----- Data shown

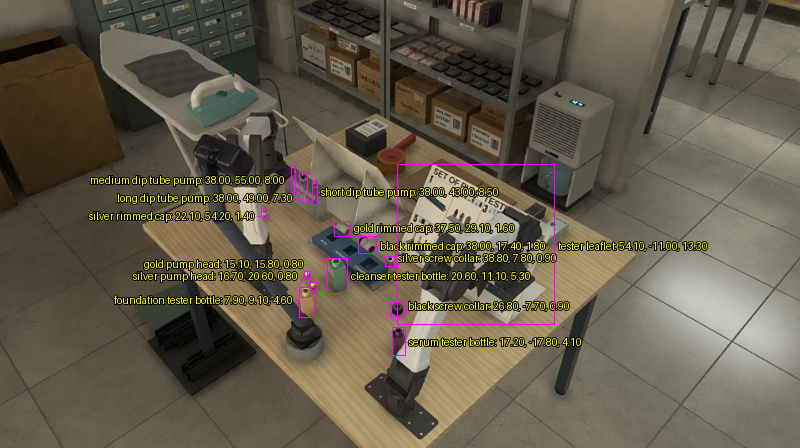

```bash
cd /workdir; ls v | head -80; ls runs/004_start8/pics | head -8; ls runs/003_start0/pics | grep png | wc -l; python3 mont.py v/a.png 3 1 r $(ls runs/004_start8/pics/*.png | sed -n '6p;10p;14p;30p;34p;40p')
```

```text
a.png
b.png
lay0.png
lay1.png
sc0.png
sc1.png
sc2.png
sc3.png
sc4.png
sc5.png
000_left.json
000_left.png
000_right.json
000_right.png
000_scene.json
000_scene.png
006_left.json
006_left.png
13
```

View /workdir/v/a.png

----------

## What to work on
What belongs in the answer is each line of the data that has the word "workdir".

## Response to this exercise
cd /workdir; ls v | head -80; ls runs/004_start8/pics | head -8; ls runs/003_start0/pics | grep png | wc -l; python3 mont.py v/a.png 3 1 r $(ls runs/004_start8/pics/*.png | sed -n '6p;10p;14p;30p;34p;40p')
View /workdir/v/a.png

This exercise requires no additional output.